Instructions Jump to Ingredients ↑

  1. Get out a large, flame safe cooking pot (with a lid) in which the chicken can fit snugly: mine is about 28cm wide x 10cm deep.

  2. On a washable board, un-truss the chicken, put it breast side down and press down on the chicken until you hear the bone crack. (As you may imagine I like this.) Then press again, so that the chicken is flattened slightly. Now cut off the ankle joint below the drumstick (but keep them). I find kitchen scissors up to the task.

  3. Put the garlic oil in the pan to heat then brown the chicken for a few minutes breast side down, and then turn up the heat turn over the chicken tossing in the feet as you do so. Still with the heat vigorous, add the wine or vermouth to the pan and let bubble down a little before adding the leeks, carrots and celery.

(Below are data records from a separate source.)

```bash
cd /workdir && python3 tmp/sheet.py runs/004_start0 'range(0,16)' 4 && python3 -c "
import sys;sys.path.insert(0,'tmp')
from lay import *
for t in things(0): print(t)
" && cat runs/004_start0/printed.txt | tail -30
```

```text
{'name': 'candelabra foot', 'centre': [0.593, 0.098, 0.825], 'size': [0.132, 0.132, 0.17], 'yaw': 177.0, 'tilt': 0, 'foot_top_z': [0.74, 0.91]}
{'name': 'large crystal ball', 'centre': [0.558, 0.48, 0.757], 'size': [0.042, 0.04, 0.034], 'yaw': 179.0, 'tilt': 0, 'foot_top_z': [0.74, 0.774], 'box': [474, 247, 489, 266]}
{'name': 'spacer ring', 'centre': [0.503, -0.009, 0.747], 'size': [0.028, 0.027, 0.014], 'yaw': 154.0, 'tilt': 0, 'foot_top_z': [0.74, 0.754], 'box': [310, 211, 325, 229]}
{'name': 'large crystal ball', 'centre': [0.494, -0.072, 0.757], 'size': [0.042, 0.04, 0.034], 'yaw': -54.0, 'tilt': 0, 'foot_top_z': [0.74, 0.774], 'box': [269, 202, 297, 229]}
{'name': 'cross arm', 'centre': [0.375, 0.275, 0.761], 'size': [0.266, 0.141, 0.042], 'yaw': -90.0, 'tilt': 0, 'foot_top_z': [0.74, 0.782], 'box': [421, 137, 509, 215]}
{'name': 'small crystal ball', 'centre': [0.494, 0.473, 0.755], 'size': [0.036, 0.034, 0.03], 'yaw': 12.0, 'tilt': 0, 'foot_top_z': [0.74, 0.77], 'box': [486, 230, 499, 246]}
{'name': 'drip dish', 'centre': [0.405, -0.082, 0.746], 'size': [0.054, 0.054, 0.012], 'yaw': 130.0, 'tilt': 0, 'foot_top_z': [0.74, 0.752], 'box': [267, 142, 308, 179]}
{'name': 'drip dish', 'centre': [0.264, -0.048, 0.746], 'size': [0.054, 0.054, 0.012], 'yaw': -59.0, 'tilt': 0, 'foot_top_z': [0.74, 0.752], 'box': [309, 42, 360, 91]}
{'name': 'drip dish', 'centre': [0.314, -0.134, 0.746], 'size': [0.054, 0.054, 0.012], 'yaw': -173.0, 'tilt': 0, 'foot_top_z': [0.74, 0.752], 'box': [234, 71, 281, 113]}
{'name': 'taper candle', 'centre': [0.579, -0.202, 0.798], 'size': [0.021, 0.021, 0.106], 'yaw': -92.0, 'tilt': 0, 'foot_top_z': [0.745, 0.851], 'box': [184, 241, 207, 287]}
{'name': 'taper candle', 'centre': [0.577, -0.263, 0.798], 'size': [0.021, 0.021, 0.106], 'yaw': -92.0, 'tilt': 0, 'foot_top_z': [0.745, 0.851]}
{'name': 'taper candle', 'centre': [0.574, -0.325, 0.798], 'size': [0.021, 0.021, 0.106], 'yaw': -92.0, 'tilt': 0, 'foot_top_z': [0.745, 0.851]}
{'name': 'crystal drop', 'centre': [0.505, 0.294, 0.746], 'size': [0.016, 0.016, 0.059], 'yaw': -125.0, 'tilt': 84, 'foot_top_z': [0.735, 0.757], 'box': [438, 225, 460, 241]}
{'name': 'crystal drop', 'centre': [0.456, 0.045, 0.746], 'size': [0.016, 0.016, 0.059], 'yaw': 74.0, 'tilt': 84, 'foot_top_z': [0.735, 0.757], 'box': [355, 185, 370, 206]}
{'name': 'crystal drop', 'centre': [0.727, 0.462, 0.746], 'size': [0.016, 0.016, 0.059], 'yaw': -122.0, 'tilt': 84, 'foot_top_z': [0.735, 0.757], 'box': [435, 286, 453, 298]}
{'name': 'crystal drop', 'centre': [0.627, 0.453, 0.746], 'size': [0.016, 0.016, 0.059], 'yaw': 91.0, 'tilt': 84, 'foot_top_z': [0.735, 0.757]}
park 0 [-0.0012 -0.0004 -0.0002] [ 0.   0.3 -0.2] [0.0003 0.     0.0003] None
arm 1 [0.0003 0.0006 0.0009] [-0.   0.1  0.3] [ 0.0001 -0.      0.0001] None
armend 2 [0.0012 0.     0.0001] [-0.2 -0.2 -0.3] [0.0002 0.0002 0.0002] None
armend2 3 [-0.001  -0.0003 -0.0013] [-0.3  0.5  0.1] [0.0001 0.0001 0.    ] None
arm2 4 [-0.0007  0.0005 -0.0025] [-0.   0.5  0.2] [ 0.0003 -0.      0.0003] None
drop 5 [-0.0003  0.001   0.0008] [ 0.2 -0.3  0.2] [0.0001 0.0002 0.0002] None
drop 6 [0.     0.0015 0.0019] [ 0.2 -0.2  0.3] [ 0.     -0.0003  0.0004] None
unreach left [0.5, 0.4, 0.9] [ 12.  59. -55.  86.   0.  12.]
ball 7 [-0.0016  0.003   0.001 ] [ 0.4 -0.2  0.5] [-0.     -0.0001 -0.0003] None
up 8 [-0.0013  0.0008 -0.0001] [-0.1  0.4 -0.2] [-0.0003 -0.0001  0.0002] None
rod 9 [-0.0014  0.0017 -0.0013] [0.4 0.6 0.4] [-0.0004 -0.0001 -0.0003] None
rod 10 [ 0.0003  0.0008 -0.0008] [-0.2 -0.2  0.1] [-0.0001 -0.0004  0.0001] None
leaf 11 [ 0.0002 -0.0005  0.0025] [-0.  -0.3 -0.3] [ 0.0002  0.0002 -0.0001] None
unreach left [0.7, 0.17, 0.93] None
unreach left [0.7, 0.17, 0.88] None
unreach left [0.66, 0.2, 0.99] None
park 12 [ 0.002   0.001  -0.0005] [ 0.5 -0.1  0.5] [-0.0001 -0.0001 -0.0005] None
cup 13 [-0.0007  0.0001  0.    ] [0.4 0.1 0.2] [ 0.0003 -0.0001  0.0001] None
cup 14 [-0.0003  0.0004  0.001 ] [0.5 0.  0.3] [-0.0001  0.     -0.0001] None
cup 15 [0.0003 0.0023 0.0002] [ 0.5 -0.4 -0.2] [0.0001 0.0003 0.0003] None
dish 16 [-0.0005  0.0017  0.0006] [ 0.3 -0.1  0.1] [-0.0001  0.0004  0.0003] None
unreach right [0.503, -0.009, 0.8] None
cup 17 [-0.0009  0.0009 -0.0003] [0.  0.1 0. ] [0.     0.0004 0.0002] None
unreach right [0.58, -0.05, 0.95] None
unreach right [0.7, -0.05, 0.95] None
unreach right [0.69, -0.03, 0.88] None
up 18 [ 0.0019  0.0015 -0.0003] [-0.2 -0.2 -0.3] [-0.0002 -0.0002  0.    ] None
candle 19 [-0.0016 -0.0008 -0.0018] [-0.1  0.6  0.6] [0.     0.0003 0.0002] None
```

  4. Pour in enough cold water to cover the chicken, though the very top of it may be poking out, then pop in the bouquet garni or your herbs of choice, then the parsley stalks (if I have a bunch, I cut the stalks off to use here but leave them tied in the rubber band) or parsley sprigs along with the salt and red peppercorns or just a good grinding of regular pepper.

  5. The chicken should be almost completely submerged by now, and if not, do add some more cold water. You want it just about covered.

  6. Bring to a bubble, clamp on a lid, turn the heat to very low and leave to cook for an hour and a half to two hours. I tend to give it one and a half hours, or one hour 40 minutes, then leave it to stand with the heat off, but the lid still on for the remaining 30 or 20 minutes.

  7. Serve the chicken and accompanying vegetables with brown basmati, adding a ladleful or two of liquid over each shallow bowl as you go and putting fresh dill and mustard on the table for those eating to add as they wish.